Sony says its studios are already using AI tools for facial animation, hair modeling, and Gran Turismo Sophy

Sony used its latest corporate strategy presentation to lay out how it wants to use AI across the company, including inside PlayStation game development. The broad pitch from leadership was familiar: AI as a production tool, not a replacement for artists or performers.

According to Sony’s corporate strategy presentation, Sony Interactive Entertainment CEO Hideaki Nishino said first-party teams including Naughty Dog and San Diego Studio are already using an internal tool called Mockingbird. It generates facial models from performance capture data, and Sony said it was used on Horizon Zero Dawn Remastered.

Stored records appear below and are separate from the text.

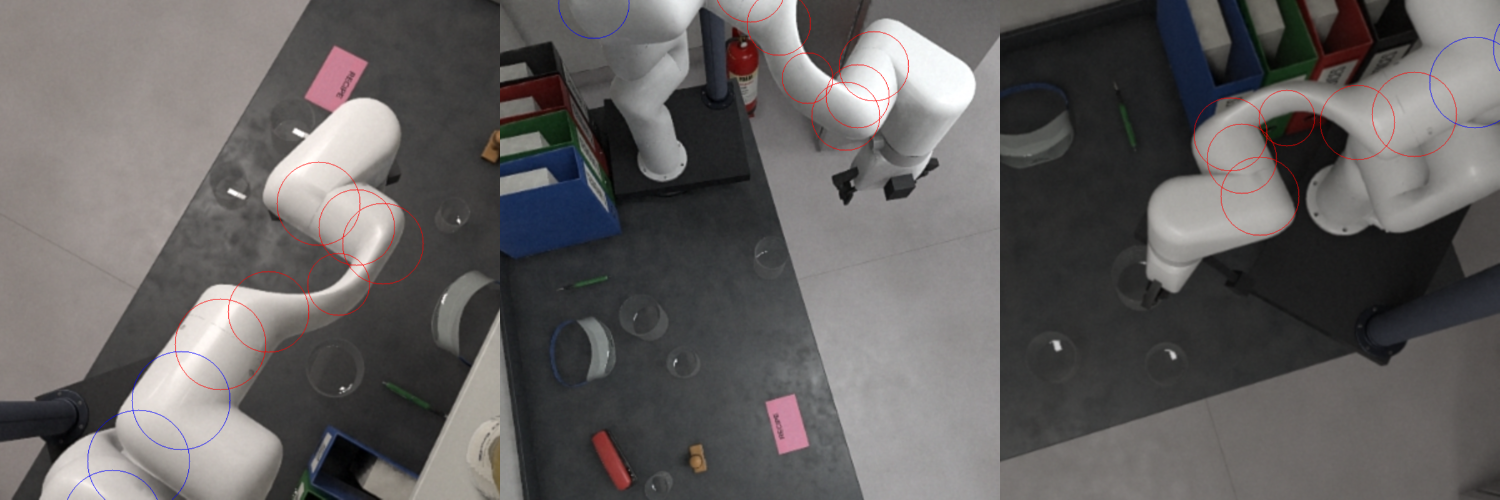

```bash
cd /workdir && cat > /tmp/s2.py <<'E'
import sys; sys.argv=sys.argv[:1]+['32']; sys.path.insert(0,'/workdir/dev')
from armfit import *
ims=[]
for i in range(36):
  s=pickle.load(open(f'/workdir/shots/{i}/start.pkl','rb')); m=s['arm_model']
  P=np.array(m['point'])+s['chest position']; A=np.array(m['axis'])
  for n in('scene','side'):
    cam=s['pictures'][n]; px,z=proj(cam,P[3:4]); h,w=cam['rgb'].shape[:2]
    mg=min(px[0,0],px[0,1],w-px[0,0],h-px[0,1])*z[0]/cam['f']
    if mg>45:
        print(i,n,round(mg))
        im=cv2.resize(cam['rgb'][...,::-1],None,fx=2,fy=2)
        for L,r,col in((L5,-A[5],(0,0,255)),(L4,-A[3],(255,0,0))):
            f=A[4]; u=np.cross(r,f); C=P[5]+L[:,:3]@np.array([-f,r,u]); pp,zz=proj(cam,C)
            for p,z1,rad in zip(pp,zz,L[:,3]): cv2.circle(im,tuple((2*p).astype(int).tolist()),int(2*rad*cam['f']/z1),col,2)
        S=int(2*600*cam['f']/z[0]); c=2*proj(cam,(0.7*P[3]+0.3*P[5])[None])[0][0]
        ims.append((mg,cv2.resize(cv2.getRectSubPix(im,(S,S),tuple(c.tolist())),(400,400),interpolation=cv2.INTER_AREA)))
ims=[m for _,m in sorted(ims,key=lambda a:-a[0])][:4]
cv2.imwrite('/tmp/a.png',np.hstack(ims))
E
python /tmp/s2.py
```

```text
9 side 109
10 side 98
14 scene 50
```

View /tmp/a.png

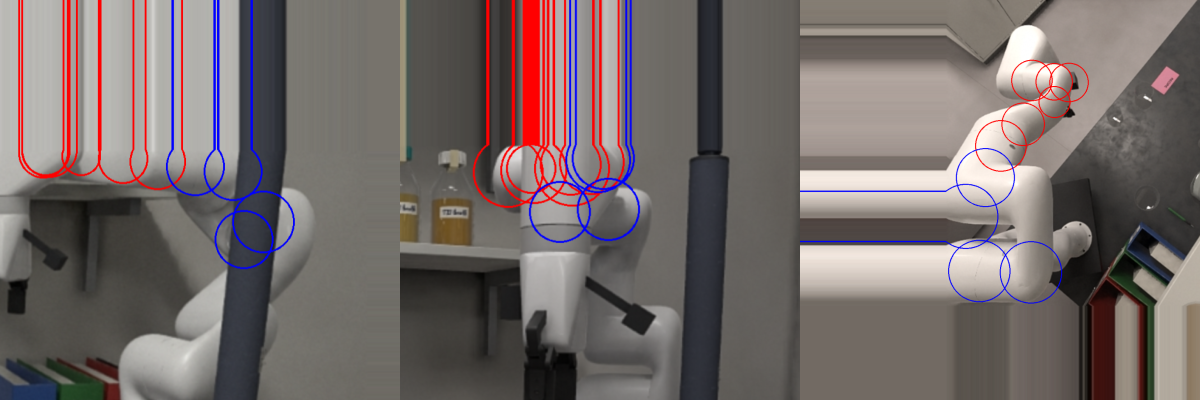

Nishino said the point is to speed up technical work after live performances are captured, not to replace actors. Sony also said its studios are using an AI tool to help with hair animation by turning videos of real hairstyles into 3D models with large numbers of strands, which cuts down on one of the more tedious parts of character work.

On the player-facing side, Sony pointed to a few existing examples rather than announcing anything new. Nishino mentioned Gran Turismo’s AI racing agent Sophy, and also referenced the updated PSSR feature on PS5 Pro, which uses machine learning for image upscaling.

Sony president Hiroki Totoki framed AI as a way to take on projects that might otherwise be too expensive or time-consuming. That’s the company line throughout the presentation: use AI to handle repetitive production tasks, while creative direction stays with human teams.

There’s no game announcement attached to this, and Sony didn’t share much in the way of hard timelines or new consumer features. The main takeaway is that AI use inside PlayStation studios isn’t hypothetical anymore. Sony is talking about it openly now, and tying it directly to current first-party development tools and platform tech.